I am exhausted. some of this has to do with the reclaim I am working on. I have about 75 pounds of clay that I'm reconstituting the hard way. my studio is not to the point of requiring a clay mixer, even though it would be nice.
I trimmed the feet on the three big bowls I made. intense. trimming is the most frightening part of the project. even firing is less frightening. I'm considering tossing a bowl because I don't think the foot fits. I'm excited because that means that I've passed the point where anything I finish is amazing.
my tremor has been downright righteous. like, making typing hard righteous. this is apparent on one of the bowls, and I'm trying to decide if I need to toss it because of that. one of my instructors used to tell us that we should only keep pieces that we are proud of, which is one of those things that's obvious and yet no one really seems to know it.
my army of chickens continues to grow.

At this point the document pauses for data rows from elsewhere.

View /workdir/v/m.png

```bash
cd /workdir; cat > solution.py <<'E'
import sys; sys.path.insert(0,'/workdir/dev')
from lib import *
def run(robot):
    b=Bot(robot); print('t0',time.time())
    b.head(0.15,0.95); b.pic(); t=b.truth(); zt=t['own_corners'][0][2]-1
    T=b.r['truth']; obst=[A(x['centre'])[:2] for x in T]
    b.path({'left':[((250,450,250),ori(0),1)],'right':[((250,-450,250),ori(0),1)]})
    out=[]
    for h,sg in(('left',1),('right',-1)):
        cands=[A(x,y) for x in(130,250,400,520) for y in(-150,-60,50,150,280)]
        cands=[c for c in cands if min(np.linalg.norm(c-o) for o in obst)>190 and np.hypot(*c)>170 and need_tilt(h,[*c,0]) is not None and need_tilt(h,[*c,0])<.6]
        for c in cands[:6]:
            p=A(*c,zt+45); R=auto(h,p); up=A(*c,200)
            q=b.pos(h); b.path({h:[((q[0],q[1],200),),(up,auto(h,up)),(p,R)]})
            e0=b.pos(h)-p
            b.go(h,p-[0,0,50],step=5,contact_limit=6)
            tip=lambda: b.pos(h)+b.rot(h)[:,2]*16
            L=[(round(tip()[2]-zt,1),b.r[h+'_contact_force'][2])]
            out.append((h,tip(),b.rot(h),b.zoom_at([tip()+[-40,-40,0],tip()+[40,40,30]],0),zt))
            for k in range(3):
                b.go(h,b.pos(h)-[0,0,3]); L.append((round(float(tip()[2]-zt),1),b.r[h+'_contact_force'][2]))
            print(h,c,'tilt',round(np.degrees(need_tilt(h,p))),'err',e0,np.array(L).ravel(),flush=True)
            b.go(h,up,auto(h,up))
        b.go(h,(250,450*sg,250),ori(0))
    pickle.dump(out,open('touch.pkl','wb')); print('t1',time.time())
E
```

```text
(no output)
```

I am in love with them. I'm trying to think of good ways to encourage people to design them, but I'm struggling. I want to leave postcards around, but I don't have the resources to include return postage. meh meh meh
I'm trying to make socks. (sigh) I am in denial right now and not willing to frog, but the pattern is in british english and I didn't realize how different that was when it came to knitting lingo. the next time I start will be the third. c'mon now, girl!
I spent *way* too much time with the karma yarn swap. I'm sending nine packages out tomorrow. it's good though, because most of it is yarn I wasn't using. buttons I wasn't using! that was the most ridiculous. I had these buttons from several years ago. they are beautiful, but I don't really do anything that requires buttons.